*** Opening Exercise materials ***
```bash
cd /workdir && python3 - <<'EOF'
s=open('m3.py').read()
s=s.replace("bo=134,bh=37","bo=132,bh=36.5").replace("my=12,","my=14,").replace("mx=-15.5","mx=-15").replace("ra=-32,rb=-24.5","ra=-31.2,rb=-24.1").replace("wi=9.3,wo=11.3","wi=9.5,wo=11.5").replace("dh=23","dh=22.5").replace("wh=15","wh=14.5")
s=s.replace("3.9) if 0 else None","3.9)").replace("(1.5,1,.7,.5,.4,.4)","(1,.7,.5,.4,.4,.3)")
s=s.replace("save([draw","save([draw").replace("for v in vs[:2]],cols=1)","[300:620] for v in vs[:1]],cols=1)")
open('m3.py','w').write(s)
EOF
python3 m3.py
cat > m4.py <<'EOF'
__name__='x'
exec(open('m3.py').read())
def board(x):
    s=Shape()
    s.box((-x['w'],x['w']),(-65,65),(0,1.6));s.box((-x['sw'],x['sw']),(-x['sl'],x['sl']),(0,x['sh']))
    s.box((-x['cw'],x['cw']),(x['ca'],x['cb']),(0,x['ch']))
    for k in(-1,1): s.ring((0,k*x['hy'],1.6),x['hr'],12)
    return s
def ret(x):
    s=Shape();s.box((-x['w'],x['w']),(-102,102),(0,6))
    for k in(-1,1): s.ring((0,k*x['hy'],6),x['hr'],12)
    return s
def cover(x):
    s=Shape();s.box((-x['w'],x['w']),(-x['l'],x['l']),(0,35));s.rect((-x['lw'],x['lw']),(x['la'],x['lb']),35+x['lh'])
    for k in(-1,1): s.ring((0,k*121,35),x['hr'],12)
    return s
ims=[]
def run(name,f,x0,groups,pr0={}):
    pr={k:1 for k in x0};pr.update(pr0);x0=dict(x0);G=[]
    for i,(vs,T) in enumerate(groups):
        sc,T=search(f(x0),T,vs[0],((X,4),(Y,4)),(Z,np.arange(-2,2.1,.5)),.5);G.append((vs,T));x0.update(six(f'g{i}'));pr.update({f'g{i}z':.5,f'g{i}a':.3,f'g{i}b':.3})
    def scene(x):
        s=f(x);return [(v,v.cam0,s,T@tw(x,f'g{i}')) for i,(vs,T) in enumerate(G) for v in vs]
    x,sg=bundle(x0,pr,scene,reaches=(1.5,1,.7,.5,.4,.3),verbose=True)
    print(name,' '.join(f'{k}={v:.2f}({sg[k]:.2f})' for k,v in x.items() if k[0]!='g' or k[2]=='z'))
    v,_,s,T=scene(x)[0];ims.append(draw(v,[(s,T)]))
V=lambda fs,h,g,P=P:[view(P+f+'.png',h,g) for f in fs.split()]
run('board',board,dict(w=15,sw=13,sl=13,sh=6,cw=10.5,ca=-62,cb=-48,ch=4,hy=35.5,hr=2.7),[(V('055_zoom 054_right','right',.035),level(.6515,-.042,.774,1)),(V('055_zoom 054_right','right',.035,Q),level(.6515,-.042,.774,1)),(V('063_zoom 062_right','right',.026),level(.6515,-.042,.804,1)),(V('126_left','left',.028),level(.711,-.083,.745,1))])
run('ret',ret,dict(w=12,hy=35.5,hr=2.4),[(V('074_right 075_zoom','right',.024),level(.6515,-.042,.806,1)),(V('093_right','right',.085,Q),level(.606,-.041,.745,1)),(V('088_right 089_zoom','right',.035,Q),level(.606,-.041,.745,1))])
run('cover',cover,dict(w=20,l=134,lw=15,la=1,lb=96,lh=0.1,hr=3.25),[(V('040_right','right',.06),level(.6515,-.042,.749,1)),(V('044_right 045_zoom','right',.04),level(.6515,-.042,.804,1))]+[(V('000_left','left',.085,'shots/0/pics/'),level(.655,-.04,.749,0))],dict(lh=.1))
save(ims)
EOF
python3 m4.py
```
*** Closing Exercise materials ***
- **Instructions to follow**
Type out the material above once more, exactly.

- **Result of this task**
```bash
cd /workdir && python3 - <<'EOF'
s=open('m3.py').read()
s=s.replace("bo=134,bh=37","bo=132,bh=36.5").replace("my=12,","my=14,").replace("mx=-15.5","mx=-15").replace("ra=-32,rb=-24.5","ra=-31.2,rb=-24.1").replace("wi=9.3,wo=11.3","wi=9.5,wo=11.5").replace("dh=23","dh=22.5").replace("wh=15","wh=14.5")
s=s.replace("3.9) if 0 else None","3.9)").replace("(1.5,1,.7,.5,.4,.4)","(1,.7,.5,.4,.4,.3)")
s=s.replace("save([draw","save([draw").replace("for v in vs[:2]],cols=1)","[300:620] for v in vs[:1]],cols=1)")
open('m3.py','w').write(s)
EOF
python3 m3.py
cat > m4.py <<'EOF'
__name__='x'
exec(open('m3.py').read())
def board(x):
    s=Shape()
    s.box((-x['w'],x['w']),(-65,65),(0,1.6));s.box((-x['sw'],x['sw']),(-x['sl'],x['sl']),(0,x['sh']))
    s.box((-x['cw'],x['cw']),(x['ca'],x['cb']),(0,x['ch']))
    for k in(-1,1): s.ring((0,k*x['hy'],1.6),x['hr'],12)
    return s
def ret(x):
    s=Shape();s.box((-x['w'],x['w']),(-102,102),(0,6))
    for k in(-1,1): s.ring((0,k*x['hy'],6),x['hr'],12)
    return s
def cover(x):
    s=Shape();s.box((-x['w'],x['w']),(-x['l'],x['l']),(0,35));s.rect((-x['lw'],x['lw']),(x['la'],x['lb']),35+x['lh'])
    for k in(-1,1): s.ring((0,k*121,35),x['hr'],12)
    return s
ims=[]
def run(name,f,x0,groups,pr0={}):
    pr={k:1 for k in x0};pr.update(pr0);x0=dict(x0);G=[]
    for i,(vs,T) in enumerate(groups):
        sc,T=search(f(x0),T,vs[0],((X,4),(Y,4)),(Z,np.arange(-2,2.1,.5)),.5);G.append((vs,T));x0.update(six(f'g{i}'));pr.update({f'g{i}z':.5,f'g{i}a':.3,f'g{i}b':.3})
    def scene(x):
        s=f(x);return [(v,v.cam0,s,T@tw(x,f'g{i}')) for i,(vs,T) in enumerate(G) for v in vs]
    x,sg=bundle(x0,pr,scene,reaches=(1.5,1,.7,.5,.4,.3),verbose=True)
    print(name,' '.join(f'{k}={v:.2f}({sg[k]:.2f})' for k,v in x.items() if k[0]!='g' or k[2]=='z'))
    v,_,s,T=scene(x)[0];ims.append(draw(v,[(s,T)]))
V=lambda fs,h,g,P=P:[view(P+f+'.png',h,g) for f in fs.split()]
run('board',board,dict(w=15,sw=13,sl=13,sh=6,cw=10.5,ca=-62,cb=-48,ch=4,hy=35.5,hr=2.7),[(V('055_zoom 054_right','right',.035),level(.6515,-.042,.774,1)),(V('055_zoom 054_right','right',.035,Q),level(.6515,-.042,.774,1)),(V('063_zoom 062_right','right',.026),level(.6515,-.042,.804,1)),(V('126_left','left',.028),level(.711,-.083,.745,1))])
run('ret',ret,dict(w=12,hy=35.5,hr=2.4),[(V('074_right 075_zoom','right',.024),level(.6515,-.042,.806,1)),(V('093_right','right',.085,Q),level(.606,-.041,.745,1)),(V('088_right 089_zoom','right',.035,Q),level(.606,-.041,.745,1))])
run('cover',cover,dict(w=20,l=134,lw=15,la=1,lb=96,lh=0.1,hr=3.25),[(V('040_right','right',.06),level(.6515,-.042,.749,1)),(V('044_right 045_zoom','right',.04),level(.6515,-.042,.804,1))]+[(V('000_left','left',.085,'shots/0/pics/'),level(.655,-.04,.749,0))],dict(lh=.1))
save(ims)
EOF
python3 m4.py
```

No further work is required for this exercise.